Будущий владыка, в миру Василий Павлович Казанский, родился в Нименском Погосте, в 1873 году. В этом селе его отец нес священническое служение в течение 40 лет. Батюшка Павел открыл в приходских деревнях несколько школ и сам преподавал в них. Все трое его сыновей пошли по стопам отца, но лишь старший достиг высокого положения. Последнее, впрочем, никак не сказалось на характере владыки Вениамина. Как простой священник, он постоянно посещал бедные кварталы Петербурга, отдаленные села, спешил туда по первому зову своих пасомых, не гнушался служить в самых злачных углах, неся свет отверженным, погибающим, падшим. Все богослужения архипастырь сопровождал сердечным словом, ориентируясь на простых людей. Он умел подобрать слова, находившие путь к сердцу человека, старался помочь попавшим в беду и не отвергал никого, кто приходил к нему за помощью. В Петрограде его ласково называли «наш батюшка». Он и поставлен был в пылающем 17-ом на свою кафедру не начальственной волей, а выбором людей, привязавшихся к нему, пока он был лишь временно исполняющим обязанности главы епархии. Его любили за то, что он никогда не был «князем церкви», оставаясь смиренным служителем Господа, таким же, как и его отец и многочисленные предки, бывшие скромными провинциальными священниками.
Будучи избран на петроградскую кафедру, в интервью одной из газет владыка сразу определил свои задачи: «Бумажное делопроизводство, всякую формалистику я буду по возможности от себя отстранять. Мое дело – быть в живом и непосредственном общении с паствой. Тут предстоят огромные задачи и огромная работа… Нужно все строить по-новому, да притом так, чтобы это встречало полнейшее признание со стороны широких масс верующего люда. Мне уже представляется необходимость особой поездки по селам и деревням епархии. Тут, быть может, на местах, придется обсуждать устройство приходских советов, благотворительных и просветительных учреждений».

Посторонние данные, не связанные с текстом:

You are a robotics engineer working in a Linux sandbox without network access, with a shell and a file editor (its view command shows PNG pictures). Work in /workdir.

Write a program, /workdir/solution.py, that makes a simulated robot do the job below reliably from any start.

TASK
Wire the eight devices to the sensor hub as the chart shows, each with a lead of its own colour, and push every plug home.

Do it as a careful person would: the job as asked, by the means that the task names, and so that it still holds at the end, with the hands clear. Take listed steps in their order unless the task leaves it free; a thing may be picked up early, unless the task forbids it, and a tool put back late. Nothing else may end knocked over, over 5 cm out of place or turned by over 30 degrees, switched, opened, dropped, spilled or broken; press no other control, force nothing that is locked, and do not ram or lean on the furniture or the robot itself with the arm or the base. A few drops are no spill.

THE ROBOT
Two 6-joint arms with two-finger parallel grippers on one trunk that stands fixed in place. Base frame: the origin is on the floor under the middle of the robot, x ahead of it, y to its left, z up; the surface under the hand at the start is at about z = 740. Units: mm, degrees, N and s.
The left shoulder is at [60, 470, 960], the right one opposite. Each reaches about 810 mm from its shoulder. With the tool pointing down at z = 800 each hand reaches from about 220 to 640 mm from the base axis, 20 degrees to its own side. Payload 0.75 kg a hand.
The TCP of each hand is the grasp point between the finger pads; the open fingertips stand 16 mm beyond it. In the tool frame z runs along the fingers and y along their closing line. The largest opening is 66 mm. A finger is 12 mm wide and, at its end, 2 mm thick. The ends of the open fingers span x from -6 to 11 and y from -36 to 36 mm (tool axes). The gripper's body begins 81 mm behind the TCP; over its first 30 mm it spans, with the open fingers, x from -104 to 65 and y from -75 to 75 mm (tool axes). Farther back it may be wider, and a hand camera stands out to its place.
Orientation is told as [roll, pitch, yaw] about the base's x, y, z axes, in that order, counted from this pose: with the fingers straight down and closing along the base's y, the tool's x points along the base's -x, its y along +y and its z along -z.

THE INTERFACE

Воплощая в жизнь эти намерения, митрополит Вениамин собирал приходские советы и собрания верующих в самых глухих углах своей епархии. Его активная деятельность, любовь к нему прихожан способствовали подъему религиозных чувств в Петрограде, несмотря на начавшиеся гонения против Церкви. В Светлый Четверг 9 мая 1918 г. состоялся детский крестный ход в Лавру, где Владыка отслужил молебен и преподал всем детям архипастырское благословение. Беспрецедентное число участников собрали крестные ходы в Фомино воскресенье. Из всех городских приходов «процессии двинулись в Александро-Невскую Лавру, – вспоминает очевидец, – шли с хоругвями в облачениях по всему городу. Первый раз это было в 1918 г.».
Подводя итоги первого года своего пребывания на Петроградской кафедре, владыка говорил: «Много всяких чувств, воспоминаний, переживаний наполняет мою душу. Хочется облегчить ее, поделиться ими с моей паствой… Дорогие пастыри церкви Петроградской, воспроизведите в своем сознании все пережитое нами в церковной жизни за минувший год моего архипастырства и еще раз напомните себе, что, исполняя свои пастырские священнические обязанности, вы совершаете дело величайшей важности, которое народ ценит и ставит соответственно ей весьма, весьма высоко. Прежде всего и главнее всего будьте молитвенниками, благоговейными совершителями богослужений, таинств, треб и всяких молитвословий… Всякая политика, как реакционная, так и модная прогрессивная, должна быть чужда вас. Пастырь не с аристократией, плутократией или демократией, не с буржуями или пролетариями, но со всеми и для всех верующих. На нем нет и не должно быть никакой политической вывески, и под такой он не может выступать. Царство Мое, как сказал Христос, не от мира сего, и никакой политический строй не может с ним совпадать. Возлюбленные братья и сестры, все вы боговрученные мне чада паствы Петроградской. Стойте в вере, мужайтесь и укрепляйтесь. Вера наша православная это душа, жизнь народа русского, единственная наша надежда и спасение в переживаемых теперь нами великих потрясениях и бедствиях».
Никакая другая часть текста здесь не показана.